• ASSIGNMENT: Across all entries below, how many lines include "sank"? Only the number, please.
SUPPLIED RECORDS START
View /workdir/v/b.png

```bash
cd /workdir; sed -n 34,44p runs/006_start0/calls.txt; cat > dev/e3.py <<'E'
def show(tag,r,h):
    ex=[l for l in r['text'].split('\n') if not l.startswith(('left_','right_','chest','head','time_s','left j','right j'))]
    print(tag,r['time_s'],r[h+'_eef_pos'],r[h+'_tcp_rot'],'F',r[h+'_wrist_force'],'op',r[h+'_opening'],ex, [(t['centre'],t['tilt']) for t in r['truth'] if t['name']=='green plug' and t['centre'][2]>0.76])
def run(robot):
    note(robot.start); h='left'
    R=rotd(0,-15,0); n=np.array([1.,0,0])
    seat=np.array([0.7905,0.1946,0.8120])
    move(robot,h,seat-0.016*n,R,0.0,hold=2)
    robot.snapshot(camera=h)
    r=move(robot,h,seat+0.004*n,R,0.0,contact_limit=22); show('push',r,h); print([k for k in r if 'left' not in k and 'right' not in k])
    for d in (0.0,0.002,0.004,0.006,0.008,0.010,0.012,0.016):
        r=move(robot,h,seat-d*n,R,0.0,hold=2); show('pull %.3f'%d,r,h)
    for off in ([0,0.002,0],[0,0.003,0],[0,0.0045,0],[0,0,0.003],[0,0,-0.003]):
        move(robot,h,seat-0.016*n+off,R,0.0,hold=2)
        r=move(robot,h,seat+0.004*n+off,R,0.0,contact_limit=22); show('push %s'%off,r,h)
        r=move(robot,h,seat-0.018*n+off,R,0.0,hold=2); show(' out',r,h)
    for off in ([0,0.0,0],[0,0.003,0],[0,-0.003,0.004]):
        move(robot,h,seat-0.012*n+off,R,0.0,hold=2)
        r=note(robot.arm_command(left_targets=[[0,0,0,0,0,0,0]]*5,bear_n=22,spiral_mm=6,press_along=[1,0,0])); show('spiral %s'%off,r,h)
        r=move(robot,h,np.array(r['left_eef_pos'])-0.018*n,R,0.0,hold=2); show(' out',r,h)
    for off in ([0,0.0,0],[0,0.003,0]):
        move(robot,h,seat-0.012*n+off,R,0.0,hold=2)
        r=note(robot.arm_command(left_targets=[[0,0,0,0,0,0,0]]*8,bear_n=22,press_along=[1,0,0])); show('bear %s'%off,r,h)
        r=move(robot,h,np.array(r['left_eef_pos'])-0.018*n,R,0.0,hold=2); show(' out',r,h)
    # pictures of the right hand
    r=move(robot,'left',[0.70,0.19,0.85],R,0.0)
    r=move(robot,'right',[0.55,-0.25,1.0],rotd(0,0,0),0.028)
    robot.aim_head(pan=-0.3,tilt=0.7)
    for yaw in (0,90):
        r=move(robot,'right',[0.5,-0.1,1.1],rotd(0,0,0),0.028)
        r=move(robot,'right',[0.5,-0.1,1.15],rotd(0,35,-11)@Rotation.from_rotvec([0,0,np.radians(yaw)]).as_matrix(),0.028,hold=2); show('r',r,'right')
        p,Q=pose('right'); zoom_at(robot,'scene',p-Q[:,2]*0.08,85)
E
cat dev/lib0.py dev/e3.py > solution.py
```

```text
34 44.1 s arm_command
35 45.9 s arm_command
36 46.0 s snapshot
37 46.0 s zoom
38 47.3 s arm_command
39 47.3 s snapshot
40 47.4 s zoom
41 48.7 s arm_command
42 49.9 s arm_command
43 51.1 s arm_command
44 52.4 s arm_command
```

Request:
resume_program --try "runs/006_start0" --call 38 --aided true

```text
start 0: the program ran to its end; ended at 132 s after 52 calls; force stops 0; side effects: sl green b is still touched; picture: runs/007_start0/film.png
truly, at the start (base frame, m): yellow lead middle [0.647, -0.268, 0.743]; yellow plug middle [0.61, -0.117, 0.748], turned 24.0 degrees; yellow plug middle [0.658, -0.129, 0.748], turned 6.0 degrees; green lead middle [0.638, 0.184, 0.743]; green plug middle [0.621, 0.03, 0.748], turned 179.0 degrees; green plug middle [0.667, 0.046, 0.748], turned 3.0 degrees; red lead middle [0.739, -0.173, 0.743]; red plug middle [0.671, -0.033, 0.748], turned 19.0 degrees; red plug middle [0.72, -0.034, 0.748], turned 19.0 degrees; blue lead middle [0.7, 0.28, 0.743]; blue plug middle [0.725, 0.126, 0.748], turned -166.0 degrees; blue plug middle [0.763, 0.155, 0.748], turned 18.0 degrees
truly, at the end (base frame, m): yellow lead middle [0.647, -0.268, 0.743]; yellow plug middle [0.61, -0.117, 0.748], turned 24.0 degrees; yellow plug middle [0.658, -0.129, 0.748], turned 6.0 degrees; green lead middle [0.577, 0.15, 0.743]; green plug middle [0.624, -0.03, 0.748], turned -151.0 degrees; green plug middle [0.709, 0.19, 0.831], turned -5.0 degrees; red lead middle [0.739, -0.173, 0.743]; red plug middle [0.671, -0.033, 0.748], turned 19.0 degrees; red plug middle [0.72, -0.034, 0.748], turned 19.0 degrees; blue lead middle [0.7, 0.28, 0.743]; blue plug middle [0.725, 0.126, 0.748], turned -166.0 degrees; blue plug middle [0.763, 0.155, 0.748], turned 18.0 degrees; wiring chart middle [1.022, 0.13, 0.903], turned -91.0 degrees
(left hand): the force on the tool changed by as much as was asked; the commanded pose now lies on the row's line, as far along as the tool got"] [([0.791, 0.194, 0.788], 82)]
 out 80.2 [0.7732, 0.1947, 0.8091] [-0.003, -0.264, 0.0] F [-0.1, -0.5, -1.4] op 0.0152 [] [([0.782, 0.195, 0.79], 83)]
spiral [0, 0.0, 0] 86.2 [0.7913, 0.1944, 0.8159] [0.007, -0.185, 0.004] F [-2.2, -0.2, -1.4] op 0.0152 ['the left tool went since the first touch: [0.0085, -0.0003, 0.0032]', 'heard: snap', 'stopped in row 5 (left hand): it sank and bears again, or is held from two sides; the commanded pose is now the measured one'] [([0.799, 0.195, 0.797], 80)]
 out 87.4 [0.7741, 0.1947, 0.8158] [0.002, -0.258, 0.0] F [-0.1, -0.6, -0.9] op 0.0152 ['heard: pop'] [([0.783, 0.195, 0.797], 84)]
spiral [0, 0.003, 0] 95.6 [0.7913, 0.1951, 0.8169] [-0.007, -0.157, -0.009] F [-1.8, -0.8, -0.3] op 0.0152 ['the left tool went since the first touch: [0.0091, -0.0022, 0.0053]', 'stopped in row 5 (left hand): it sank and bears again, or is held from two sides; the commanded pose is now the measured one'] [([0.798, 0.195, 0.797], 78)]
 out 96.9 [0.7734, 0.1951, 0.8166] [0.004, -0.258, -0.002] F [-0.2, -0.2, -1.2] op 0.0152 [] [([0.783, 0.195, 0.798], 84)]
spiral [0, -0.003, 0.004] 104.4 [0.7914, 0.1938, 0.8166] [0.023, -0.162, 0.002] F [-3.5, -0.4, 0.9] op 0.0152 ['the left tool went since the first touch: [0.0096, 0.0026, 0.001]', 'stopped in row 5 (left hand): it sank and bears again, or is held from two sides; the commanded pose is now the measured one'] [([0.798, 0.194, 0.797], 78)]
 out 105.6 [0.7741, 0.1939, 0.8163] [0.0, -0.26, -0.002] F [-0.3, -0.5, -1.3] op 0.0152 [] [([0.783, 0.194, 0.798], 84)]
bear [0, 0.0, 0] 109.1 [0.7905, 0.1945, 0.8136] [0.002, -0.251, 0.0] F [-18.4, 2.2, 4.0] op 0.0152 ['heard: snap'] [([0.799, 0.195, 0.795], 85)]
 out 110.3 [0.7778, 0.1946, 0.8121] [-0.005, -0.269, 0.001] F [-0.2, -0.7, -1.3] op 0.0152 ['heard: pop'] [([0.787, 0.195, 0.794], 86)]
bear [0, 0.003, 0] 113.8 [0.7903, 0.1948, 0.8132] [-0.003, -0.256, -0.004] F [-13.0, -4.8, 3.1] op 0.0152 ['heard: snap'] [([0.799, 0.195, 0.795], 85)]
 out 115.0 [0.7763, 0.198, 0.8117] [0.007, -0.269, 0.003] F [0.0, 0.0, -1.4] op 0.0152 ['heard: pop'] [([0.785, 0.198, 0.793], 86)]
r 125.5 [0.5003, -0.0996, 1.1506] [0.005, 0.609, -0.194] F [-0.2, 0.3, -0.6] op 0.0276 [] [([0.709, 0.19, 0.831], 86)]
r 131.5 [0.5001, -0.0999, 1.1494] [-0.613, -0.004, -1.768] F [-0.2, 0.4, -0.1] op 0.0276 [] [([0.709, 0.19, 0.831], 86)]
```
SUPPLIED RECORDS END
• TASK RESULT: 3